自転車ブームだというので、私のような者までTVに呼び出される有様である。TVというものは断片の垂れ流しなので、情報としてはきわめて偏りが多い。うける番組をつくりたいのはわかるが、けっこうでたらめなことをやる。数年前、某局で自転車の速度をスピードガンで測って、暴走はひどい、という画面をつくった。使ったのは野球のボールの速度を測るような装置である。こういう機械は自転車のように遅いものは苦手で、案の定、時速15キロメートルくらいの自転車を倍くらいの速度と誤認した。間違っていてもTVで流れると、いかにも真実のように伝わるから怖い。暴走自転車の恐怖を強調するのに随分貢献した。
今でこそ少なくなったが、TVや雑誌で景色の良いところや歴史的な建造物を背景に颯爽と行く自転車、という画面が法令違反の逆送であることもあたりまえだった。見つけるたびに文句を言っていたのだが、最初の頃は「いちゃもんをつける変なオヤジ」としか受け取られなかった。いや、今でもそうだろう。
自転車が車道左端を安全に走るためには、どうしてもクルマのドライバーの理解と協力が要る。そこで、TVの仕事はお断りすることがあっても、ラジオの仕事は喜んでお引き受けすることにしている。運転しながらラジオを聞いている人は多い。その人たちに、自転車は同じ車両であり、車道を走るものだから注意してください、とメッセージを送ることはとても重要である。

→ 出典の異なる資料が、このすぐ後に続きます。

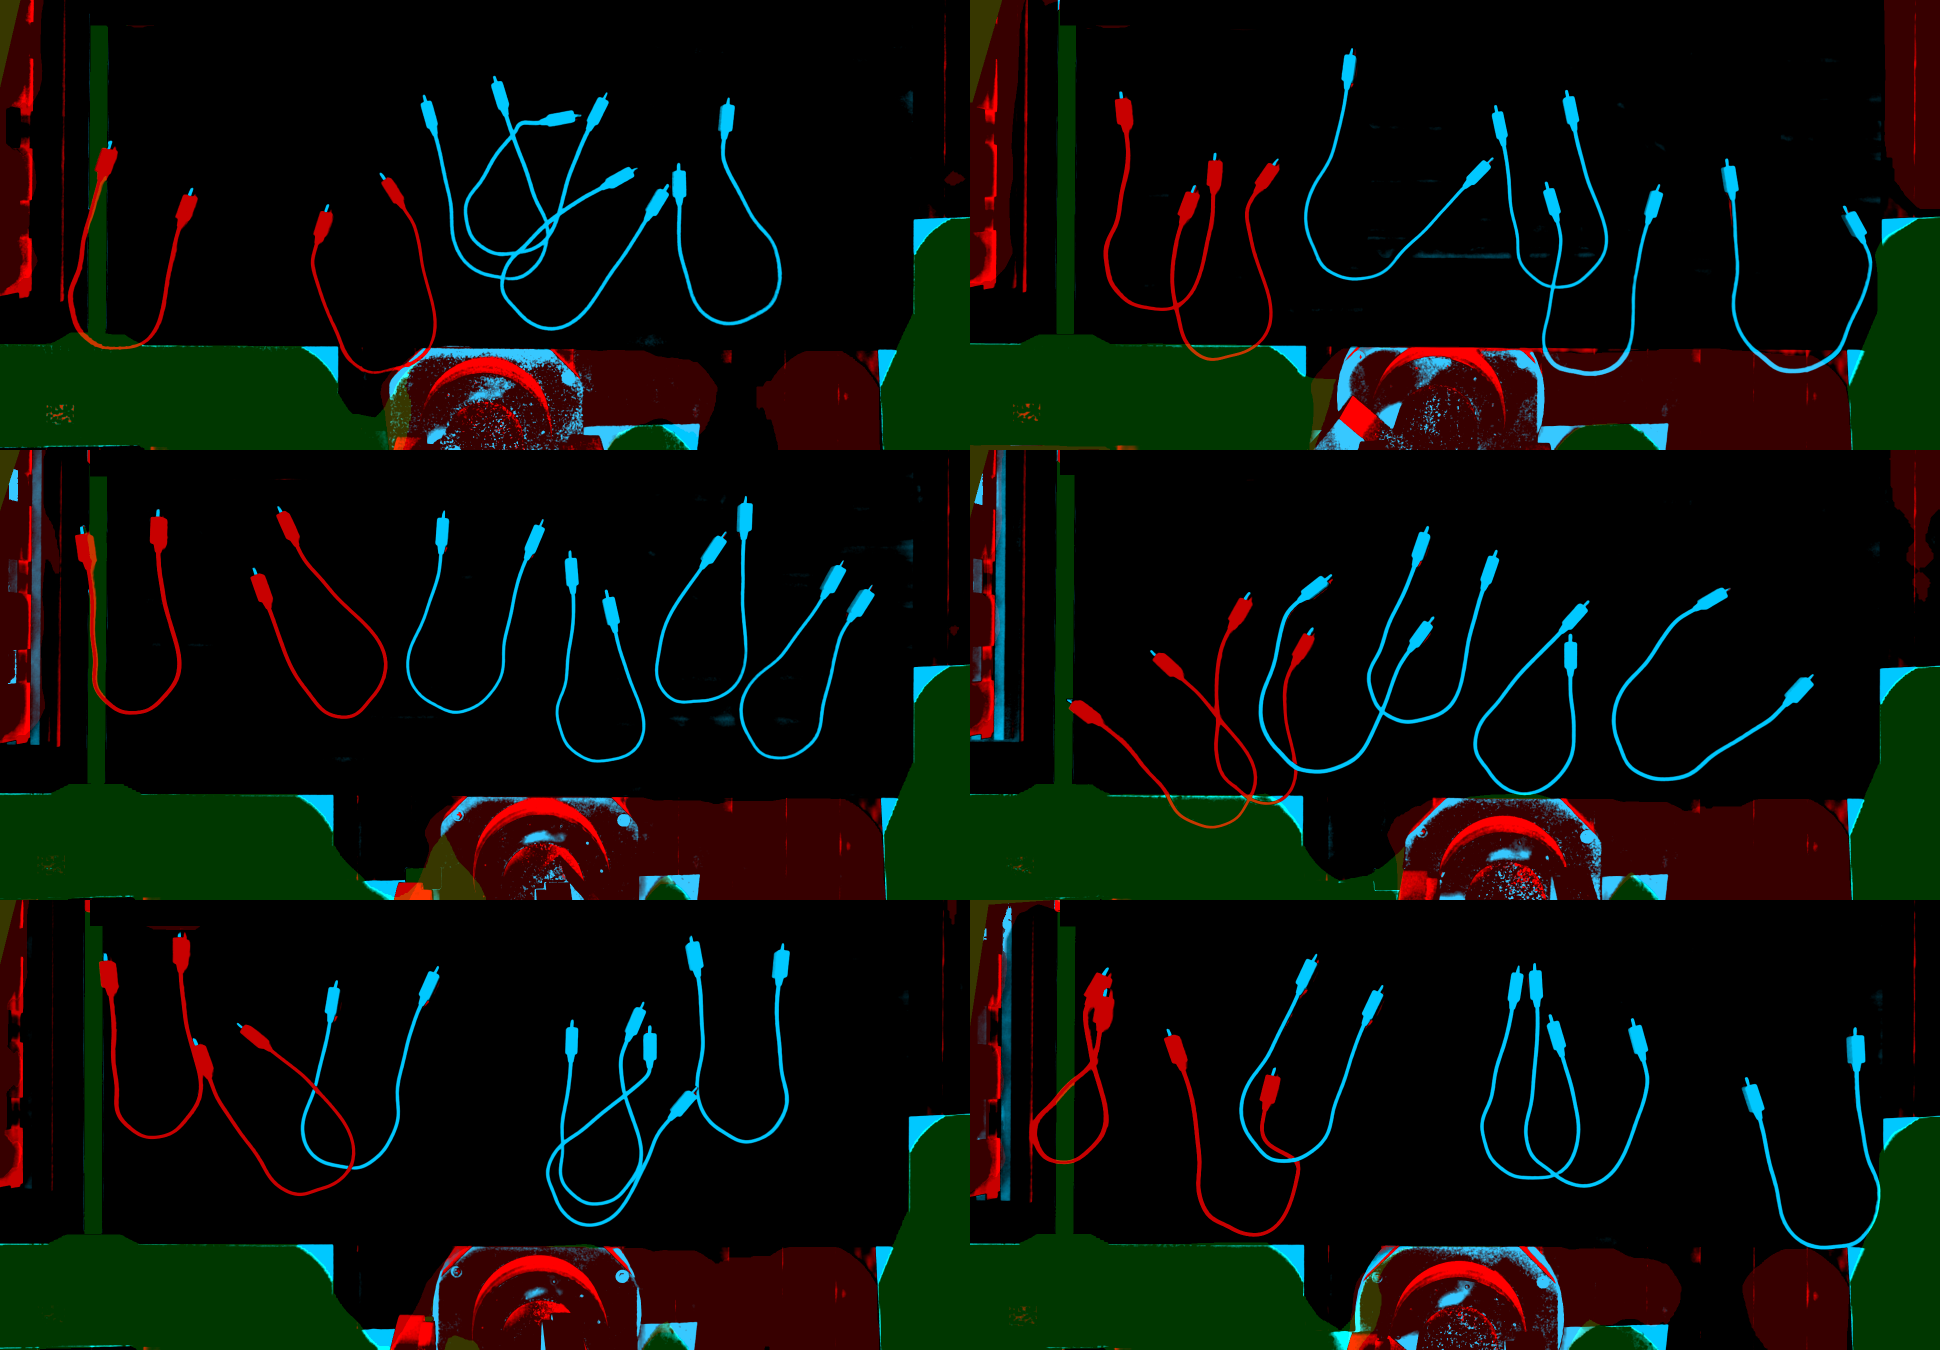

TV局にいる古い友人から話があり、「TVはつまみ食いをするからイヤだ」などと偉そうなことを言ったら、正味1時間半の番組だ、自転車の話題でそんなに長い時間、視聴者をつなぎ止めておくことは不可能だろうから、テーマを3つくらい並べて・・・という話になった。売り言葉に買い言葉である。酒の席だったが、3時間以上、自転車にまつわる話を並べ立てた。結局、自転車だけで2時間のトーク番組にすることになったが、ただでさえ視聴率の低いBS放送である。退屈してチャンネルを替える人ばかりだったらどうしよう、と不安でいっぱいだった。二代目自転車名人の鶴見辰吾さんを引っ張り出したことが功を奏したのか、反響はまずまずだったようで、私の説得に負けてGOサインを出した友人の顔も立ったらしい。しかし、番組内で「KEEP LEFT」と「自転車の楽しさ」を言う時間がなかった私は、やはりTVに不満なのである。